مدل چرخه ای از نوسانات نرخ ارز
|کد مقاله||سال انتشار||مقاله انگلیسی||ترجمه فارسی||تعداد کلمات|
|8404||2011||10 صفحه PDF||سفارش دهید||8950 کلمه|
Publisher : Elsevier - Science Direct (الزویر - ساینس دایرکت)
Journal : Journal of Banking & Finance, Volume 35, Issue 11, November 2011, Pages 3055–3064
In this paper, we investigate the long run dynamics of the intraday range of the GBP/USD, JPY/USD and CHF/USD exchange rates. We use a non-parametric filter to extract the low frequency component of the intraday range, and model the cyclical deviation of the range from the long run trend as a stationary autoregressive process.
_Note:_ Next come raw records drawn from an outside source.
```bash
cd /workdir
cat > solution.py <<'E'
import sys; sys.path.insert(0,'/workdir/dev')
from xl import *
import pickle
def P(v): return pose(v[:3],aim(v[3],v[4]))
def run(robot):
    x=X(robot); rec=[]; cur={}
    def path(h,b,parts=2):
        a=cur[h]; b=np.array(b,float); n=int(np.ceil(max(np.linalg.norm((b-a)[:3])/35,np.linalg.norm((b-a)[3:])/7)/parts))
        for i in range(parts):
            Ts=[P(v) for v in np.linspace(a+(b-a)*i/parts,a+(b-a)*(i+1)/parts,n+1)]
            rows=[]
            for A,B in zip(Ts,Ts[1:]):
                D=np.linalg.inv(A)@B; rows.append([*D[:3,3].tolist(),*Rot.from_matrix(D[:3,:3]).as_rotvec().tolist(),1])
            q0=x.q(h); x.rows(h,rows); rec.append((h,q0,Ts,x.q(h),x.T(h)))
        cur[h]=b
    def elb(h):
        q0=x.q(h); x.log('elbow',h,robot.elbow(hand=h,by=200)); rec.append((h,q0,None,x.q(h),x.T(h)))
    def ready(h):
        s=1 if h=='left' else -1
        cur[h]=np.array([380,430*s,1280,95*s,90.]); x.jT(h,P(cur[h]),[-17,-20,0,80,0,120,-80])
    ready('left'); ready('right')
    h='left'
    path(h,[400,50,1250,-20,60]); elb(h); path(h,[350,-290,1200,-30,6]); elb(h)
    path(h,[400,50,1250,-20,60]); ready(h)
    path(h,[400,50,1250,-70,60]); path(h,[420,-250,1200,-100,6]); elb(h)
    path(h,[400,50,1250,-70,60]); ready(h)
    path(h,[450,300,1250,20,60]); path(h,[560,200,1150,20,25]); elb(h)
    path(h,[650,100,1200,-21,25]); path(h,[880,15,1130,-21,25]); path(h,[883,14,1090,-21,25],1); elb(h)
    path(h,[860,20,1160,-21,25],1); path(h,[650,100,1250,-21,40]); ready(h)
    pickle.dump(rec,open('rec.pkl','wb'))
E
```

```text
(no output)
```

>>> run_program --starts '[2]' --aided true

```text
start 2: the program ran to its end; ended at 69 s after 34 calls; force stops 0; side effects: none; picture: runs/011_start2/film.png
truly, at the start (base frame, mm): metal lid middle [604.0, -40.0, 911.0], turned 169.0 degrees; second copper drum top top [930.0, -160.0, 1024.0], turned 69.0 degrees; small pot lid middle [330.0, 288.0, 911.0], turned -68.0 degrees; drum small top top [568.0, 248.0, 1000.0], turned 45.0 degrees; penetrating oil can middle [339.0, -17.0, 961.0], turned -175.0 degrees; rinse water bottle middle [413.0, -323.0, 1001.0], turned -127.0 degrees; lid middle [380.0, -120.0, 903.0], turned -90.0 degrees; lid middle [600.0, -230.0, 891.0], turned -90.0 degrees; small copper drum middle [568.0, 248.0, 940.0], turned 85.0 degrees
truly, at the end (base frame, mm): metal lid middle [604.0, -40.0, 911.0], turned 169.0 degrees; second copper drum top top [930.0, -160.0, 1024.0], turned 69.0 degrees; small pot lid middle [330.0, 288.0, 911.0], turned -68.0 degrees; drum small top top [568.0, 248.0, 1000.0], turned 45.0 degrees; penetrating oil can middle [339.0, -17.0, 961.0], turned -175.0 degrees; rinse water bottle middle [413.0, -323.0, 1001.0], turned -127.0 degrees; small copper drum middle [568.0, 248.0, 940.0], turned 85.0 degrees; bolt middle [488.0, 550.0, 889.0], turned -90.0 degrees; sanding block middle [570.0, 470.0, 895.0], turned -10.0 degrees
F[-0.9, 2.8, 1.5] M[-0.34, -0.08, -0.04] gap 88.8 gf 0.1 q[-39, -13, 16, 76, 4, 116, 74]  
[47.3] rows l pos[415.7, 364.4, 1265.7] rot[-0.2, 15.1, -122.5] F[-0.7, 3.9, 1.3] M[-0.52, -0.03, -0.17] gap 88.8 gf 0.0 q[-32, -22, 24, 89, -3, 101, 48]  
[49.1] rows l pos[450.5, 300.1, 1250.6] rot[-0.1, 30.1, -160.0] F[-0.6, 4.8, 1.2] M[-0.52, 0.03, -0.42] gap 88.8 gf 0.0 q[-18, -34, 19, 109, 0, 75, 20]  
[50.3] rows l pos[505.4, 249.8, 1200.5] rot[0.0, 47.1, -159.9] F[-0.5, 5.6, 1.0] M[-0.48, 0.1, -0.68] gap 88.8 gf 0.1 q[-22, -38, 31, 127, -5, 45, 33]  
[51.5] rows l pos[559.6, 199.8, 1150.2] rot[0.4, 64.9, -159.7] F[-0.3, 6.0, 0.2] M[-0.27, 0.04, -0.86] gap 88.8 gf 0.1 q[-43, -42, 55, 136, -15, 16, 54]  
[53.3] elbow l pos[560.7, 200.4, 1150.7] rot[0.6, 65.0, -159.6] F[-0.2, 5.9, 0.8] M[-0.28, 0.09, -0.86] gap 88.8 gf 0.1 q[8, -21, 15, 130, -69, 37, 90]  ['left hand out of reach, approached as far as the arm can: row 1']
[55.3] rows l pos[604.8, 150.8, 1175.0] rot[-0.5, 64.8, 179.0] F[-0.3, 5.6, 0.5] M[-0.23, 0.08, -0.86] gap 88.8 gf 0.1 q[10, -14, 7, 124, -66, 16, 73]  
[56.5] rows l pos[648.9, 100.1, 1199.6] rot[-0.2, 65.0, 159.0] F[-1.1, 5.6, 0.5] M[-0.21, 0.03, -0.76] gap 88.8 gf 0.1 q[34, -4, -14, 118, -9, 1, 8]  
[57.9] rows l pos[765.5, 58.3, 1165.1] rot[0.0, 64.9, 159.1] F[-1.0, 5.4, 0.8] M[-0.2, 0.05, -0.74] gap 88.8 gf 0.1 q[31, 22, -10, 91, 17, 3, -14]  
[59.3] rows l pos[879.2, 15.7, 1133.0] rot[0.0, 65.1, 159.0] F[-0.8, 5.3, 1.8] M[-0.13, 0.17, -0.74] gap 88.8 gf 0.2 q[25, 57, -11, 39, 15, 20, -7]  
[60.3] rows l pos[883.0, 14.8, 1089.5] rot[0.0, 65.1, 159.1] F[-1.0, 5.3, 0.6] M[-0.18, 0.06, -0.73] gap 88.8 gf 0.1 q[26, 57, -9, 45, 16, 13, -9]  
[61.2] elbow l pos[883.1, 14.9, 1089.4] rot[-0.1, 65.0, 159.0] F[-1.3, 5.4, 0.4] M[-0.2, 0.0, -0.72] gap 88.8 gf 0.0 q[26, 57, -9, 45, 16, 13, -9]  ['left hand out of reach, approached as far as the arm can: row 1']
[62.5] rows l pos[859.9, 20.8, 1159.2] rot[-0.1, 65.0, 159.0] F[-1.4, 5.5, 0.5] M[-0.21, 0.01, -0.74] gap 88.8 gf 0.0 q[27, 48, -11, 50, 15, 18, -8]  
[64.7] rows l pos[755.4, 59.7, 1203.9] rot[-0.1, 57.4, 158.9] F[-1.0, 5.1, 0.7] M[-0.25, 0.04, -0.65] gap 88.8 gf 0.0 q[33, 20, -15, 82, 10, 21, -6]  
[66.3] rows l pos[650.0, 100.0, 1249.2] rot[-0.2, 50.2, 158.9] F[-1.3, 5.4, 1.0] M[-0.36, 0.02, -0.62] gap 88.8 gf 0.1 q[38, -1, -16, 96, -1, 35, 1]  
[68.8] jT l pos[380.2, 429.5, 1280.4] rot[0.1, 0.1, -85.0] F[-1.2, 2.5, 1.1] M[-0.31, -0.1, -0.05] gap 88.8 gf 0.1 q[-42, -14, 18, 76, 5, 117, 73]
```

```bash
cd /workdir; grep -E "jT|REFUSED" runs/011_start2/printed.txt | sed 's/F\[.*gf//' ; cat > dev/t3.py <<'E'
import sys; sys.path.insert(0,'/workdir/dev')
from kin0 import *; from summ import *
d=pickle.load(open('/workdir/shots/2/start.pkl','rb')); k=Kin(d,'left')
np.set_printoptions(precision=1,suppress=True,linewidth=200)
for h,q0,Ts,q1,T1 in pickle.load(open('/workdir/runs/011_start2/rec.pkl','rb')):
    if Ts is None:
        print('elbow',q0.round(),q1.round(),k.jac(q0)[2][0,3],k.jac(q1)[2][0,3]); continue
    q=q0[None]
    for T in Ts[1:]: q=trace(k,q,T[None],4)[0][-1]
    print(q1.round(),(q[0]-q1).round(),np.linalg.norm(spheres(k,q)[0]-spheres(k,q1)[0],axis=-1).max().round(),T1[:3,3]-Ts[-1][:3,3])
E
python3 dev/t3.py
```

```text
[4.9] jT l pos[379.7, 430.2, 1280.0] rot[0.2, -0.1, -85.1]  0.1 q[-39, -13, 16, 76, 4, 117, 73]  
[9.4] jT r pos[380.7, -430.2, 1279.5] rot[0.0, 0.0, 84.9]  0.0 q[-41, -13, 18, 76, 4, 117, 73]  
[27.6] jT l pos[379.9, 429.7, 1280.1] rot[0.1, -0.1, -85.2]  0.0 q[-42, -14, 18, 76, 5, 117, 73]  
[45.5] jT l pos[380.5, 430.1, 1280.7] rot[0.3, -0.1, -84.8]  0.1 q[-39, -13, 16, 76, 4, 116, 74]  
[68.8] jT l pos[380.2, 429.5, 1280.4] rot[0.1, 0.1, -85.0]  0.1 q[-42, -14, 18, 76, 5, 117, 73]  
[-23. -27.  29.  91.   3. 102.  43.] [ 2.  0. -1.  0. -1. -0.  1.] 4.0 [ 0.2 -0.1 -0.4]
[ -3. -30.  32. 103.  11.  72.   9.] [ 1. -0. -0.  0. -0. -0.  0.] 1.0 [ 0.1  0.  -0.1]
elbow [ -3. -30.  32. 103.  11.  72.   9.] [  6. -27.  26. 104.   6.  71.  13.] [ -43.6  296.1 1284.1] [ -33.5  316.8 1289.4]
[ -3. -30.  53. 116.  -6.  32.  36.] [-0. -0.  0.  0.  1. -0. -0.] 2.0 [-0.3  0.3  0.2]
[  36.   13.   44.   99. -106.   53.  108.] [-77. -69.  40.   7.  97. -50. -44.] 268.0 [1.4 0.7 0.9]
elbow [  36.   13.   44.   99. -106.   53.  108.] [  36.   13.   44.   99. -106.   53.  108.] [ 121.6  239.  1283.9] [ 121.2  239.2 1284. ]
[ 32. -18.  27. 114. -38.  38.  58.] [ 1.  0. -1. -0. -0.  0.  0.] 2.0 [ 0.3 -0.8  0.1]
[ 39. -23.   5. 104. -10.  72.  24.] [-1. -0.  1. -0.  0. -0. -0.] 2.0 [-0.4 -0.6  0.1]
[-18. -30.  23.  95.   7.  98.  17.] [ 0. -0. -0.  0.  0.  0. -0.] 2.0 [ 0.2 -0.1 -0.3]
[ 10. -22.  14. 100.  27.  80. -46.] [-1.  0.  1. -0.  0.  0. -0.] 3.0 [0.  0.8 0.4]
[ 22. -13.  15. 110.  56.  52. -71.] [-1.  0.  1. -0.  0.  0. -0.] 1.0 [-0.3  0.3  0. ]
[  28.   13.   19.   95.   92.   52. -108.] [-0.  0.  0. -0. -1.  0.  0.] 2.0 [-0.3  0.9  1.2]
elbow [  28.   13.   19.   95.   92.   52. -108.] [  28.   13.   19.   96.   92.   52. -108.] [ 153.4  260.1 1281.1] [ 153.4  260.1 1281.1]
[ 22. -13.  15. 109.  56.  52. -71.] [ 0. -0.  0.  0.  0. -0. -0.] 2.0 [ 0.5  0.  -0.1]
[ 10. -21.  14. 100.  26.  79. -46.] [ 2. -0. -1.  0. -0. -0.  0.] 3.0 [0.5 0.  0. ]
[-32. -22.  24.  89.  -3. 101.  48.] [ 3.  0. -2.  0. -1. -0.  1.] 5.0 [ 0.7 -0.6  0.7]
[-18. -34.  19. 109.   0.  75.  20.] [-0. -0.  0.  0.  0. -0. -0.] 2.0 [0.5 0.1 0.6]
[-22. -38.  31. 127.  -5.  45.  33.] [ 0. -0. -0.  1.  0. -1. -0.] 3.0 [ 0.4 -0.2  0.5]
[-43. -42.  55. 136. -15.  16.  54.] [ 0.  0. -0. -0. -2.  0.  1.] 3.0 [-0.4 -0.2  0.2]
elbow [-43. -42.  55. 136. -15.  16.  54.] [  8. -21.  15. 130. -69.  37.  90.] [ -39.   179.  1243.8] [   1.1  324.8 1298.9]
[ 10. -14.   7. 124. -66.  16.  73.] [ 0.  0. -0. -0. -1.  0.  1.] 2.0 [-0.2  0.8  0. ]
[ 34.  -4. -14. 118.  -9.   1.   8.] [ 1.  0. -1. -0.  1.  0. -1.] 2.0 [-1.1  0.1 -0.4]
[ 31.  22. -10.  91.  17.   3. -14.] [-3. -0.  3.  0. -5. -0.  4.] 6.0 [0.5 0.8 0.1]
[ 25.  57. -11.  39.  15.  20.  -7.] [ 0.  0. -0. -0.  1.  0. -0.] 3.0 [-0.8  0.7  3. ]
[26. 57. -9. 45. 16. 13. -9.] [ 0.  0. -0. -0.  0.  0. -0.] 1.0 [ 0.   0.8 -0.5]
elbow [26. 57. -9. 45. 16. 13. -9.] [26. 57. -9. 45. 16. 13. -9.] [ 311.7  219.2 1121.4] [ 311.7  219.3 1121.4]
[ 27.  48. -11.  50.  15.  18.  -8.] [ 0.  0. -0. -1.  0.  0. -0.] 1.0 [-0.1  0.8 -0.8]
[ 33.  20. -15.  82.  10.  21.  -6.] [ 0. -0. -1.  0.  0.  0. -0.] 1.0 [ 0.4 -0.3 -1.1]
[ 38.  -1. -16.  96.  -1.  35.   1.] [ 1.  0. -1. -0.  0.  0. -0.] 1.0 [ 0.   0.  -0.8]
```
We use the cyclical volatility model to generate out-of-sample forecasts of exchange rate volatility for horizons of up to 1 year under the assumption that the long run trend is fully persistent. As a benchmark, we compare the forecasts of the cyclical volatility model with those of the range-based EGARCH and FIEGARCH models of Brandt and Jones (2006). Not only does the cyclical volatility model provide a very substantial computational advantage over the EGARCH and FIEGARCH models, but it also offers an improvement in out-of-sample forecast performance.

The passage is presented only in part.